When President Trump asked, “Why is it, just out of curiosity, the Mayor of Moscow’s wife gave your son three and a half million dollars. What did he do to deserve it?” Biden responded by repeatedly saying, “none of that is true,” and calling the claim “totally discredited."

But a report released by Senate investigators just last week accuses Hunter Biden of exactly that, stating explicitly that (among other allegations), "Hunter Biden received a $3.5 million wire transfer from Elena Baturina, the wife of the former Mayor of Moscow.”

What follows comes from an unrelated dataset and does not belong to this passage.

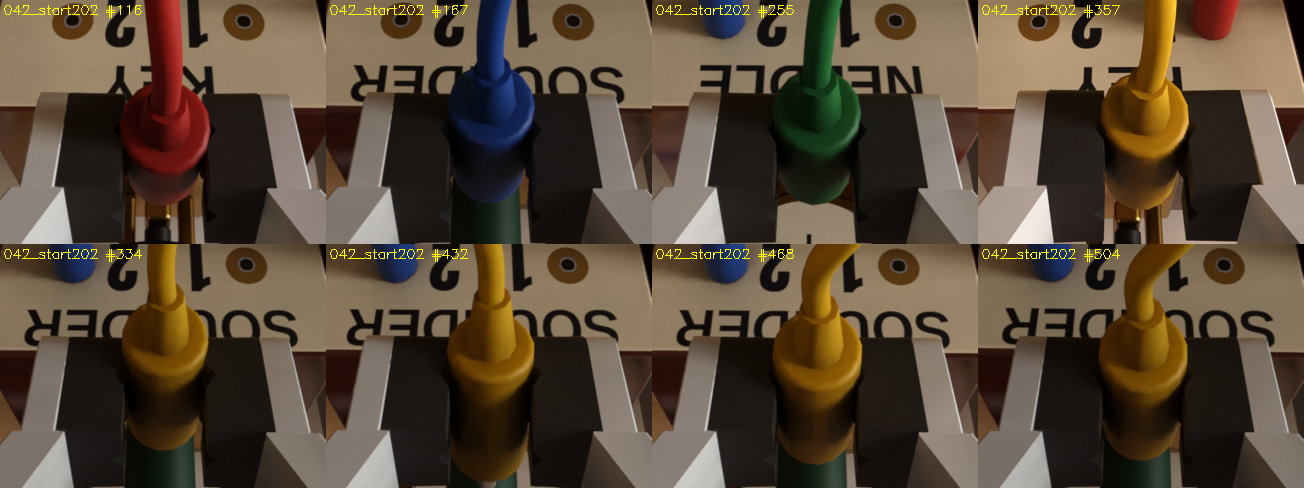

The report, titled "Hunter Biden, Burisma, and Corruption: The Impact on U.S. Government Policy and Related Concerns,also noted that "In addition to the over $4 million paid by Burisma for Hunter Biden’s and [Devon] Archer’s board memberships, Hunter Biden, his family, and Archer received millions of dollars from foreign nationals with questionable backgrounds.”

The report also alleges that, "Hunter Biden paid nonresident women who were nationals of Russia or other Eastern European countries and who appear to be linked to an 'Eastern European prostitution or human trafficking ring.’”

Moderator Wallace did not challenge the Vice President on this issue.  


When President Trump insisted that, “Somebody’s got to do something about Antifa and the left,” Biden responded by refusing to distance himself from Antifa. Instead, he insisted that, “Antifa is an idea, not an organization.”

In June, a report from the Congressional Research service defined Antifa as an "organization of loosely affiliated individuals who describe themselves and their ideological outlooks.”

 The report further noted:

"Some media and law enforcement reports suggest that antifa members may be responsible for some of the violence and looting that has taken place amid the protests that have occurred recently in various U.S. cities. Further, some reports indicate that antifa members have been involved in peaceful protests as well.”

The same report noted that, "U.S. [antifa] supporters have articulated four shared ‘obligations,'” including a commitment to "not cooperate with law enforcement.”

Moderator Wallace did not challenge the Vice President on this issue.


Biden claimed that the former counselor to the President Kellyanne Conway said that, “riots and chaos and violence help his [the President’s] cause.” Biden further alleged that this is “why he just keeps trying to rile everything up,” and that Trump "pours gasoline on the fire constantly,” because he "doesn’t want to calm things down.”

The statement Biden was likely referring to was made by Conway in August, on “Fox and Friends,” while explaining Trump’s appeal to a base that values “law and order.”

“The more chaos and anarchy and vandalism and violence reigns, the better it is for the very clear choice on who’s best on public safety and law and order,” Conway said when asked to respond to allegations from Biden and others that Trump was responsible for division and violence that America saw over the summer.

Moderator Wallace did not challenge the Vice President on this issue.